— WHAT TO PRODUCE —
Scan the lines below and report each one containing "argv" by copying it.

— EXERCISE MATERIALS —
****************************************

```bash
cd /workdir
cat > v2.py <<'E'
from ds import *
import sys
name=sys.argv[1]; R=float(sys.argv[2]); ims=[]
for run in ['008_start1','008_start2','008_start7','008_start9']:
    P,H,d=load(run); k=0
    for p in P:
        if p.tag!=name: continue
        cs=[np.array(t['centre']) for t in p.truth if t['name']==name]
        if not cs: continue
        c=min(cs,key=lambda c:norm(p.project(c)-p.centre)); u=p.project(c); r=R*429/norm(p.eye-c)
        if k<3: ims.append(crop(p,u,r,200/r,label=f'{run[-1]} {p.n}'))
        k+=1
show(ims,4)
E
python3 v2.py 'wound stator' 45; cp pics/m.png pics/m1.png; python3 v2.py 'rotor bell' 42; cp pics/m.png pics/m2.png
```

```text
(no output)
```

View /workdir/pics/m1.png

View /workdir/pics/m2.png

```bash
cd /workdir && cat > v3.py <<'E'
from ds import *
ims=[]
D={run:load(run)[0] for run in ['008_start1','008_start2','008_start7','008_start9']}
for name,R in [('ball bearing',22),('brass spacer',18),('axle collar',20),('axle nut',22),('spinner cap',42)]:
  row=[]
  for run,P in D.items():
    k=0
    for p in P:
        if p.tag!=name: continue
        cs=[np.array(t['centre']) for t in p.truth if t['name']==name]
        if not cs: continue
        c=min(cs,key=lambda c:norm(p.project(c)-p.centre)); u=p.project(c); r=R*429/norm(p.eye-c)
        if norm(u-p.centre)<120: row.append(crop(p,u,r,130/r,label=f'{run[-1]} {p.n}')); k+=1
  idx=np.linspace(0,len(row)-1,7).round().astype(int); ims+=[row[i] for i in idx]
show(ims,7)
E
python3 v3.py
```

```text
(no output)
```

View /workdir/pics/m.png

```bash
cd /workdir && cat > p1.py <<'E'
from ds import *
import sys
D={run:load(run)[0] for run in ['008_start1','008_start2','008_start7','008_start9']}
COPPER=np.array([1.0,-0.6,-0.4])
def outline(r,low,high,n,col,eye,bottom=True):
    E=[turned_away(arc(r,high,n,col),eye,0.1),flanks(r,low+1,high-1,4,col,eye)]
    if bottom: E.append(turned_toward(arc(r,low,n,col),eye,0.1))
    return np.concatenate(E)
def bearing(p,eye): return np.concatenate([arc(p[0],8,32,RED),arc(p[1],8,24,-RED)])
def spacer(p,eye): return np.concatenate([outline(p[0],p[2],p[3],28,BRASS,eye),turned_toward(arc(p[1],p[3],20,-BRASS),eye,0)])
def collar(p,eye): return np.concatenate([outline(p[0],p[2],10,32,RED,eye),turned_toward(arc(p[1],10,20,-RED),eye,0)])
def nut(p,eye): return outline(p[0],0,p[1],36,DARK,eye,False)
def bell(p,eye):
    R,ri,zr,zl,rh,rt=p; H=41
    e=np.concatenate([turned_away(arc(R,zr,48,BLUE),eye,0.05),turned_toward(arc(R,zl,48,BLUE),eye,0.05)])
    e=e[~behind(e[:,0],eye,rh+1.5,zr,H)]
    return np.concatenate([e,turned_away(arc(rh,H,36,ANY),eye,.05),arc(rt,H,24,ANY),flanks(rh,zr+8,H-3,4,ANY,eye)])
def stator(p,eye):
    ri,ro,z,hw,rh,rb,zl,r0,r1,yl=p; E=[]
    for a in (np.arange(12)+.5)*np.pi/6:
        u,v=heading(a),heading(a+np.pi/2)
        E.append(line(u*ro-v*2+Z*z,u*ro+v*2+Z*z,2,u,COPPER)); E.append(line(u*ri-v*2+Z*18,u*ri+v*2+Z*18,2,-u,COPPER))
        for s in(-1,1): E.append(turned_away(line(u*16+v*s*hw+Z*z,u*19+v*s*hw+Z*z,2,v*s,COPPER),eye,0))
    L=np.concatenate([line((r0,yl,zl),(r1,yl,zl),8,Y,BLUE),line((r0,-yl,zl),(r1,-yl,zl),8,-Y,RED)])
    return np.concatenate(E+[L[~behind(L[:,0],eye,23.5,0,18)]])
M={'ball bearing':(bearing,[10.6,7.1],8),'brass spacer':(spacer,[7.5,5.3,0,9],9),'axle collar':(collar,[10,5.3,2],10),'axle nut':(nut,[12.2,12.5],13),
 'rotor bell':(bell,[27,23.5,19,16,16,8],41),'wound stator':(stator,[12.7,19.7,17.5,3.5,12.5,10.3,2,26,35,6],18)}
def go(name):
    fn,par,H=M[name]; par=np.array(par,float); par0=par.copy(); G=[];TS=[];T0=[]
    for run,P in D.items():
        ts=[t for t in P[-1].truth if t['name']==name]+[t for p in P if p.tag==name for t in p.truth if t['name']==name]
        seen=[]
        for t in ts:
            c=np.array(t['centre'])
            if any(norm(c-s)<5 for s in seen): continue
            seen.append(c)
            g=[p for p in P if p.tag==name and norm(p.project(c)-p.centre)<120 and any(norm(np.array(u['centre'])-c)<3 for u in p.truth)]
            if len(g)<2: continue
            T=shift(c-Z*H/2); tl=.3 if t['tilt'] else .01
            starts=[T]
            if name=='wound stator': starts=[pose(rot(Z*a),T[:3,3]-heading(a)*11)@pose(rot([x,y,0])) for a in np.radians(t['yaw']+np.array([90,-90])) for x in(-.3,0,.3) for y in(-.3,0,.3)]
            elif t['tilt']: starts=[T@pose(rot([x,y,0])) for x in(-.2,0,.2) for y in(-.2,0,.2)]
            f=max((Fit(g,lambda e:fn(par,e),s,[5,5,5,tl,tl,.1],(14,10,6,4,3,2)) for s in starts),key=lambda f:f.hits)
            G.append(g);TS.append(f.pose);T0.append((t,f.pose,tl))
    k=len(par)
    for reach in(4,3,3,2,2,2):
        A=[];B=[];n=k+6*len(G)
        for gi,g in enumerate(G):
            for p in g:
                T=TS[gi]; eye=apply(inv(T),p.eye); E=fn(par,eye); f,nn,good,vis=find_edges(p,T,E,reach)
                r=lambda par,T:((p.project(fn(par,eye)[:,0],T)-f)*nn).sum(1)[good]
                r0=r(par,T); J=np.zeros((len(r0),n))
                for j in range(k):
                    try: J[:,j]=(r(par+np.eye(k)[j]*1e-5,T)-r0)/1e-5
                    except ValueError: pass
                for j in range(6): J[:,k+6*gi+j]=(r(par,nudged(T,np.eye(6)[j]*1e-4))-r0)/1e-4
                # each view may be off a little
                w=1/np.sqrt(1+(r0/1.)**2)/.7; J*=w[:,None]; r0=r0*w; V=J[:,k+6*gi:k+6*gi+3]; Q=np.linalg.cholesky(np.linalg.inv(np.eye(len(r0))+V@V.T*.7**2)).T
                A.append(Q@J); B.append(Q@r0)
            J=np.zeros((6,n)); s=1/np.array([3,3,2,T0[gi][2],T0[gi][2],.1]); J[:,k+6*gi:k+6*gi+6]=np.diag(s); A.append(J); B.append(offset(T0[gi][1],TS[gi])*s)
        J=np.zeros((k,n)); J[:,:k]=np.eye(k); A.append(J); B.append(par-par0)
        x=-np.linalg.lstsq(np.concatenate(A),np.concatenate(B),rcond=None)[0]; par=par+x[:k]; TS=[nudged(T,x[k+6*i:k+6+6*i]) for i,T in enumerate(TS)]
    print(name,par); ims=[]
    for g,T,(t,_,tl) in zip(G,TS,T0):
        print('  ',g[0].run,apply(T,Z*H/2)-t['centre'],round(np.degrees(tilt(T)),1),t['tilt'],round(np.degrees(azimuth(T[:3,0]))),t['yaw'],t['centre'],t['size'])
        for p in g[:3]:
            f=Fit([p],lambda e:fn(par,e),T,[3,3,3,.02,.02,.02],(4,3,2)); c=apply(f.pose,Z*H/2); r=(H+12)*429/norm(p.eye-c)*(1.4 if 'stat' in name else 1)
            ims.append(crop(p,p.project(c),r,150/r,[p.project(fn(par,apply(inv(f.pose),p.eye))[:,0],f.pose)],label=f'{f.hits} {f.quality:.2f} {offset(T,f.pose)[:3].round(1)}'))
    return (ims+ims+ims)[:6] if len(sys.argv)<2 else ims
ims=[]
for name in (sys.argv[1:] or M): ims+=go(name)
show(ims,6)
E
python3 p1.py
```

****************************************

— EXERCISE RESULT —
name=sys.argv[1]; R=float(sys.argv[2]); ims=[]
    return (ims+ims+ims)[:6] if len(sys.argv)<2 else ims
for name in (sys.argv[1:] or M): ims+=go(name)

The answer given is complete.